En el documental falsificado límite AFR de Morten Harrtz Kaplers (Dinamarca) se confunden realidad y ficción al entrechocar las figuras contradictorias pero misteriosamente idénticas de un asesinado Primer Ministro ultraderechista que se volvió redentor de países africanos explotados, y del lumpenactivista/drogo/pornocineasta a quien la policía elige liquidar como asesino solitario; un acelerado e hilarante mockumentary woodyallenesco, una desatada sátira provocadora y libertaria cuya catarsis jamás inhibe la reflexión. En Liv de Heidi Maria Faisst (también Dinamarca) cierta rencorosa púber de apariencia inofensiva se acuesta navideñamente con el amante de la madre vencida, lo ahuyenta y se larga; un kammerspielfilm breve tan cotidiano cuan devastador.

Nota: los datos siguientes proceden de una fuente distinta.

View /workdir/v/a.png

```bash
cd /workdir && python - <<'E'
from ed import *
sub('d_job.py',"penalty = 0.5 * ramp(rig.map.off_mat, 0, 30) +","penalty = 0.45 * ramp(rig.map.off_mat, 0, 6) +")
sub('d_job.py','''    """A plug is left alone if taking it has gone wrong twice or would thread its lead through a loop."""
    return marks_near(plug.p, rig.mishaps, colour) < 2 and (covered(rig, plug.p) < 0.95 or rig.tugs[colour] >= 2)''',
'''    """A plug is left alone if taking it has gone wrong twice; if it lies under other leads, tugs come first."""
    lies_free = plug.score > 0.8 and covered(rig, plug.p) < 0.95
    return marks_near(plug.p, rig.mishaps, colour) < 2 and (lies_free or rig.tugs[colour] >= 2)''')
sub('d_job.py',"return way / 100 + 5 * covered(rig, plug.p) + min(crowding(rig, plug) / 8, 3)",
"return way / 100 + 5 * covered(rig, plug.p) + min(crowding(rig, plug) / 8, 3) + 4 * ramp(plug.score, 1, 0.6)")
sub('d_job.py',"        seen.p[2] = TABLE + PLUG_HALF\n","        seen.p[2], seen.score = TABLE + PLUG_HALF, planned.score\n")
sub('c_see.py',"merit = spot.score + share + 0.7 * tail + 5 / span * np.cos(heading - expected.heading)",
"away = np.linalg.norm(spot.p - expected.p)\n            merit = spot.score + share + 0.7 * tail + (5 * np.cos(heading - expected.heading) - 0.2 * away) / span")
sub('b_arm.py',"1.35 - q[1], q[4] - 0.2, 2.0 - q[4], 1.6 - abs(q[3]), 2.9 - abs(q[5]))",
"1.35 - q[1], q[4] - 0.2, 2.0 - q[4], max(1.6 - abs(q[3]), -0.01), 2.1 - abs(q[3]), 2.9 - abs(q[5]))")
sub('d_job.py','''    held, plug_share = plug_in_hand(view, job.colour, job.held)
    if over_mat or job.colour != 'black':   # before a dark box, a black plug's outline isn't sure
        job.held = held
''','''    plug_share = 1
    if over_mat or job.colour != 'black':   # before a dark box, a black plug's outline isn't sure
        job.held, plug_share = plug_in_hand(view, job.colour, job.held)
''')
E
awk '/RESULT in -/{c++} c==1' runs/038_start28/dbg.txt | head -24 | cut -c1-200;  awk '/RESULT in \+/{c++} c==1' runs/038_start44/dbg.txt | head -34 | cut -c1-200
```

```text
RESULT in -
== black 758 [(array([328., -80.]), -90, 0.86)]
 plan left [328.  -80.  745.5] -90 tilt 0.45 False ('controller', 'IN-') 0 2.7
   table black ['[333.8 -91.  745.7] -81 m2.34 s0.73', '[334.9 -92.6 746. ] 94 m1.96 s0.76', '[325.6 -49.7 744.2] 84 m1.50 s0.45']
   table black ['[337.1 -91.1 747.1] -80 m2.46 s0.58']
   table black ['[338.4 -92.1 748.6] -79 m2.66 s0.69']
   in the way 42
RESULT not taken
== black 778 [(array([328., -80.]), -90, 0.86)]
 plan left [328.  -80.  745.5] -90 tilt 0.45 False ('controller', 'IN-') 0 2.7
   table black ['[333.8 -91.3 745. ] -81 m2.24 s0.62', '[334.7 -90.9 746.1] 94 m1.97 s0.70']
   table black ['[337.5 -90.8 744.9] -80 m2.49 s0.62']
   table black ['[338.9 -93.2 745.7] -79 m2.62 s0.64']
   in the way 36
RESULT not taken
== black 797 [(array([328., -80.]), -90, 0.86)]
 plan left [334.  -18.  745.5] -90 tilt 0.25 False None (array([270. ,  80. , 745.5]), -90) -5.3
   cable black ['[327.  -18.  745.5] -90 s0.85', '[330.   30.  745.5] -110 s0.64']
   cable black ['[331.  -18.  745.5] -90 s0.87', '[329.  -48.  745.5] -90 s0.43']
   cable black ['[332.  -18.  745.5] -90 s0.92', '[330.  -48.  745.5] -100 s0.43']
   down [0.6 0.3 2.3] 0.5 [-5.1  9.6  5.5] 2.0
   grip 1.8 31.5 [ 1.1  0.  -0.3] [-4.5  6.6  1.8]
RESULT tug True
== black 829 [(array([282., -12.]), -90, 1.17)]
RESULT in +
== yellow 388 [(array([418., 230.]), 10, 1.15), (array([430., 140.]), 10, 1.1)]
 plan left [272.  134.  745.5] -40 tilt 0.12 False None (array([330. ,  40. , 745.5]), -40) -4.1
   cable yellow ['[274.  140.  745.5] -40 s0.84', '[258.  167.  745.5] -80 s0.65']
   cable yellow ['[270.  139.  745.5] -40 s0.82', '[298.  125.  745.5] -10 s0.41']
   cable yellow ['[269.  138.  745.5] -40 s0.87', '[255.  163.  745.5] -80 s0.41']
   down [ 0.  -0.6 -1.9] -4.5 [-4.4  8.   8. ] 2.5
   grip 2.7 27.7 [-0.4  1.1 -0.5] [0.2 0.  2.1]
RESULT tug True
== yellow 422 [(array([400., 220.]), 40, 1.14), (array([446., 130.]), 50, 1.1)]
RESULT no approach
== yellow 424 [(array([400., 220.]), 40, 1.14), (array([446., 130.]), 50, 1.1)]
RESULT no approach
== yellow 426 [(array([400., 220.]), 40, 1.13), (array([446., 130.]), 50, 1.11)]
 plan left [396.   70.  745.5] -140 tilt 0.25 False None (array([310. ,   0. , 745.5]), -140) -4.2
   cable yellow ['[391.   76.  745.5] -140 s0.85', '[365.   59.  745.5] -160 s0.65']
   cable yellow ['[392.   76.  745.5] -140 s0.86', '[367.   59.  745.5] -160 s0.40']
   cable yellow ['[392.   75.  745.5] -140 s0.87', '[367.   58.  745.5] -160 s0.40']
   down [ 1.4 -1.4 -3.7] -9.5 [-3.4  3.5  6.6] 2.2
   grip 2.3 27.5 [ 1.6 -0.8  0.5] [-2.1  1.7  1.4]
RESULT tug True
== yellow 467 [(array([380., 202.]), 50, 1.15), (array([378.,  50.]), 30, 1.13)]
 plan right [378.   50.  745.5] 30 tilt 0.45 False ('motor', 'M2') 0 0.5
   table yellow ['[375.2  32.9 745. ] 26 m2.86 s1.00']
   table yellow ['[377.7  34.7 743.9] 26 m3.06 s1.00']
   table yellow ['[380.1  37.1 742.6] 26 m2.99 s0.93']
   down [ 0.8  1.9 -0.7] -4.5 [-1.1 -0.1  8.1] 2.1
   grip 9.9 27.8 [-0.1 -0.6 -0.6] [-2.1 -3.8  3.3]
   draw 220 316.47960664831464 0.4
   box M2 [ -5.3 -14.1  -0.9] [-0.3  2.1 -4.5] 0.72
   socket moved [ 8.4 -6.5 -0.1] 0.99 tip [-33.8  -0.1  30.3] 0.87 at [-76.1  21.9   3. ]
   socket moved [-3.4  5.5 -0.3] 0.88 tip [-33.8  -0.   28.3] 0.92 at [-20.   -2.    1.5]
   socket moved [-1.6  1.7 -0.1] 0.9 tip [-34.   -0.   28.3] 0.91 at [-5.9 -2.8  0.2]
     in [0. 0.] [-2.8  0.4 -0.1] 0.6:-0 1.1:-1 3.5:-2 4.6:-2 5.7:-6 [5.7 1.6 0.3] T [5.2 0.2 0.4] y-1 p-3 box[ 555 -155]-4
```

En el indie Vieja alegría de Kelly Reichardt (EU) dos antiguos amigos viajan al bosque sólo para constatar que ya nada tienen en común y que “la pena es una alegría desgastada”. En El año siguiente de Isabelle Czajka (Francia) una adolescente navega hacia la carencia de todo deseo tras la muerte del padre; otra chejoviano episodio de la vida en gris. En Repetición de Joachim Traer (Noruega) se oponen los destinos siempre convergentes de dos amigos otrora aspirantes a jóvenes poetas, el exitoso insatisfecho emocional y el sicótico demolido que repite en caricatura su escapada con la novia; un humor relajiento para quien las paralelas vidas paraleerlas se vuelven sinónimos del “habría podido ser”. Y la neo-neorrealista Riza de Tayfun Pirselimoglu (Turquía) un viejo camionero llega hasta el crimen cobarde y traidor con tal de no perder el vehículo que constituye lo más importante en su vida; una angustia anclada en un hotel de inmigrantes y desempleados que representa a toda la nación otomana, un sentimiento vil e inconsolable, una llaga abierta hacia la desesperanza en contraste con el alienado entusiasmo circundante por la Copa Mundial. Rompiendo con el reinado de la docuficción que se había impuesto en los dos años anteriores (El cielo gira, En el hoyo), los premios principales se repartieron entre la canadiense-coreana Entre días (mejor película, mejor actriz), la portuguesa Body Rice (mejor director) y las argentinas Estrellas (premio especial del jurado) y El asaltante (mejor actor). Con una justicia más bien simbólica, igual a cualquier otra.